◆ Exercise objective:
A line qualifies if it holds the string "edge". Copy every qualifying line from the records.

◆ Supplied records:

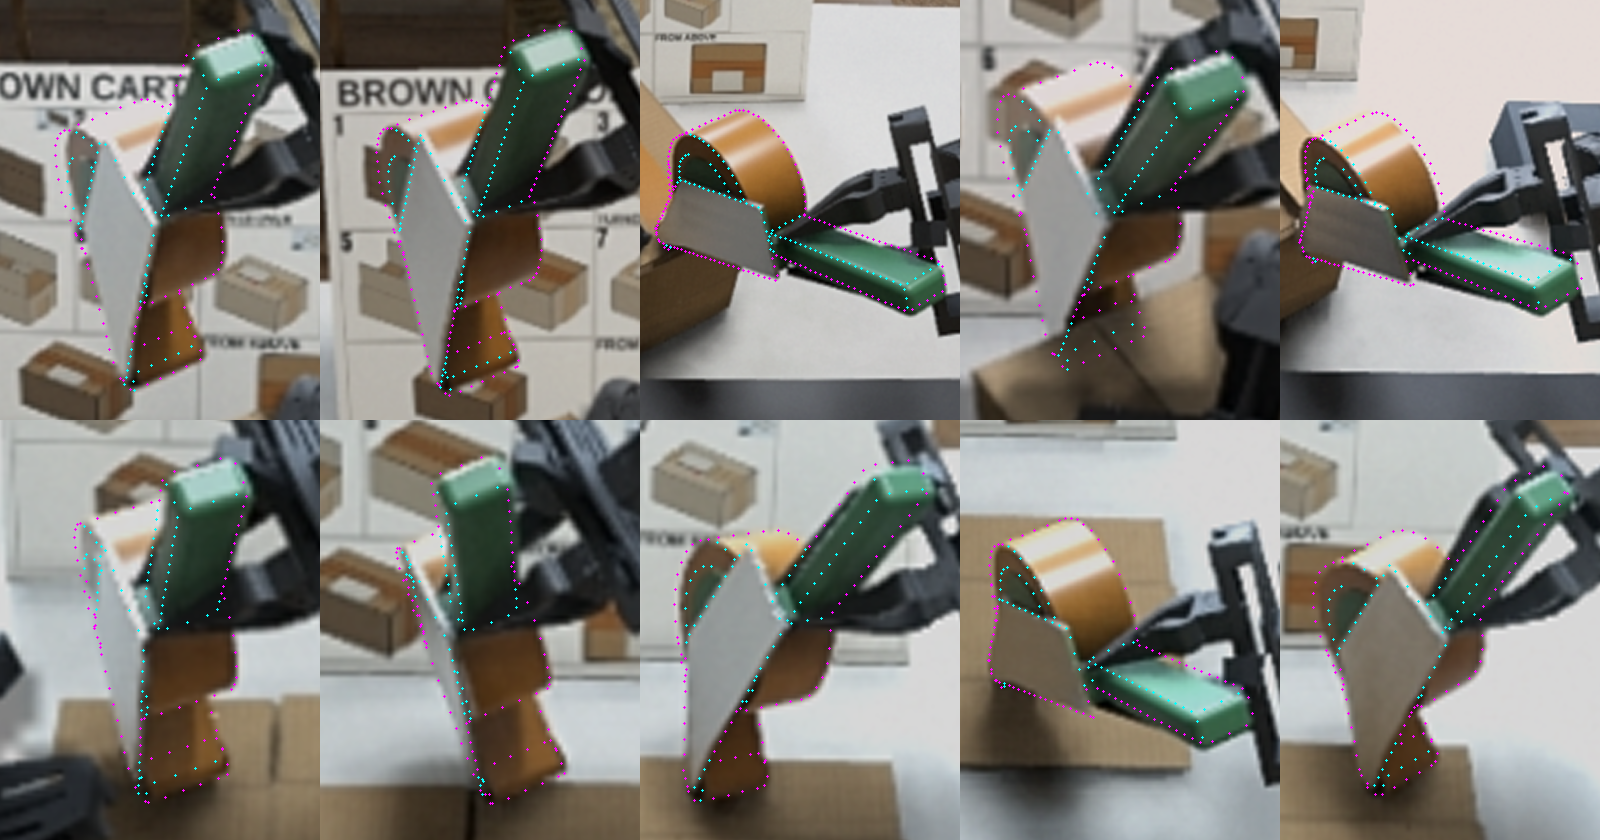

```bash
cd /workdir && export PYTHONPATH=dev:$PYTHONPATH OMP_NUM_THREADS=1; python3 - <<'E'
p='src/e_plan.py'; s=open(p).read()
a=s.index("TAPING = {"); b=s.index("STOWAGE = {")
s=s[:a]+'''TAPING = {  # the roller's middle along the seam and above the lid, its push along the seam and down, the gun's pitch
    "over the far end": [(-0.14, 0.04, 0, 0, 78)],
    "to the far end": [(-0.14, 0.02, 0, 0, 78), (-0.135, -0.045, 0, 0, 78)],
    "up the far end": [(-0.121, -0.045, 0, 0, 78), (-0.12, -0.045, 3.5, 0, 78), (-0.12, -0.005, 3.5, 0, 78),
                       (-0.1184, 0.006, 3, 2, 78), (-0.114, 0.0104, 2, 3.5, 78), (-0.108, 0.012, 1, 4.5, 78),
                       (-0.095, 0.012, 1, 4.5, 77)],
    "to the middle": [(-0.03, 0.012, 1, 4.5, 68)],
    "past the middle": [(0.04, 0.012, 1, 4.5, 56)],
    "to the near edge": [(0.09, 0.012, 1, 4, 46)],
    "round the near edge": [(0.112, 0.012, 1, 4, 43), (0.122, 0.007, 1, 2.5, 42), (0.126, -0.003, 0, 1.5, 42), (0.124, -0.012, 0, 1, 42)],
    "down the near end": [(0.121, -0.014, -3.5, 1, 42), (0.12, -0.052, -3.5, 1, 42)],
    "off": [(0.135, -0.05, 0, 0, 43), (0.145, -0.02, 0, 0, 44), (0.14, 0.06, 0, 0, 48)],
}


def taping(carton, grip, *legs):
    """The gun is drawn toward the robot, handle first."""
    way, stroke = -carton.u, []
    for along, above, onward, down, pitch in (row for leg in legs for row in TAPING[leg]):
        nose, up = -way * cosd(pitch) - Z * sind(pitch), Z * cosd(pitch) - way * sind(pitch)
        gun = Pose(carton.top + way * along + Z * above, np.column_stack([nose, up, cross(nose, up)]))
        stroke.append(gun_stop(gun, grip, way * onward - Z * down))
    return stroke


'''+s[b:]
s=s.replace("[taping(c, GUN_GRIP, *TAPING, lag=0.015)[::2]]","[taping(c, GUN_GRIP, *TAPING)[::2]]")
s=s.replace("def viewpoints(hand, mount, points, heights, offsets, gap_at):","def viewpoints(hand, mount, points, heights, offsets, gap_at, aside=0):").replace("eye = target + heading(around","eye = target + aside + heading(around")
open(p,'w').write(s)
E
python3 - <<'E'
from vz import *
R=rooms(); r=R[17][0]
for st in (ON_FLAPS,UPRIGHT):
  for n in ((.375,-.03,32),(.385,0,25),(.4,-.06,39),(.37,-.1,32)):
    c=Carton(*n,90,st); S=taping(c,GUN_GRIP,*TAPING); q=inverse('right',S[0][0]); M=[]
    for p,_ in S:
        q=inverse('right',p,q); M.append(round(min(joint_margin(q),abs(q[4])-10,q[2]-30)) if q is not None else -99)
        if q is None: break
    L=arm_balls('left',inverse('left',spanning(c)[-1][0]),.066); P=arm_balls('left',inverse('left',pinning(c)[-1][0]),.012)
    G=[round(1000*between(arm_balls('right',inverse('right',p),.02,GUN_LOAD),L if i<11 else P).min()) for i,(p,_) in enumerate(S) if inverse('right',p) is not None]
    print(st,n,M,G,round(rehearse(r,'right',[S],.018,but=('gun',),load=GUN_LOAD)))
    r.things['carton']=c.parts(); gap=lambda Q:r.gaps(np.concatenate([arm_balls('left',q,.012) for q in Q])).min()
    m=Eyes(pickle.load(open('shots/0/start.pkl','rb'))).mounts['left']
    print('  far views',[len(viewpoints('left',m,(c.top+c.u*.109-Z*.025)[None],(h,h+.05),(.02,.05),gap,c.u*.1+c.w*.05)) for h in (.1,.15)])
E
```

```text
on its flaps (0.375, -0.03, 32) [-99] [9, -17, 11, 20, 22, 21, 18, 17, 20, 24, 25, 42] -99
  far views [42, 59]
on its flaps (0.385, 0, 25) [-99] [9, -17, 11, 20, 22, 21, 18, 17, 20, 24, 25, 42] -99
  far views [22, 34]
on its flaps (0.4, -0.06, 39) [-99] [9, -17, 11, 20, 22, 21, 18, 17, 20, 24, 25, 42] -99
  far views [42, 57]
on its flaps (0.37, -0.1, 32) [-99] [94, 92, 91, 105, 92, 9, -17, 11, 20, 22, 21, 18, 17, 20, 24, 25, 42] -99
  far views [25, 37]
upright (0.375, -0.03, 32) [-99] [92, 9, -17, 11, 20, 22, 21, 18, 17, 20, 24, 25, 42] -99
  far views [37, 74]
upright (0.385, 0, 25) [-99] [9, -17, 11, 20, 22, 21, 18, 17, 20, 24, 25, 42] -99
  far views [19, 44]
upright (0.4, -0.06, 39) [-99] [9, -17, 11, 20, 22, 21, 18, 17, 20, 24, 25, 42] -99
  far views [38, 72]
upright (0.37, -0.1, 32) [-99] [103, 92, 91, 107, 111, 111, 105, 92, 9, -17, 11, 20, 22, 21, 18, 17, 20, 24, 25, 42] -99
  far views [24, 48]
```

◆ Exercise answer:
    "to the near edge": [(0.09, 0.012, 1, 4, 46)],
    "round the near edge": [(0.112, 0.012, 1, 4, 43), (0.122, 0.007, 1, 2.5, 42), (0.126, -0.003, 0, 1.5, 42), (0.124, -0.012, 0, 1, 42)],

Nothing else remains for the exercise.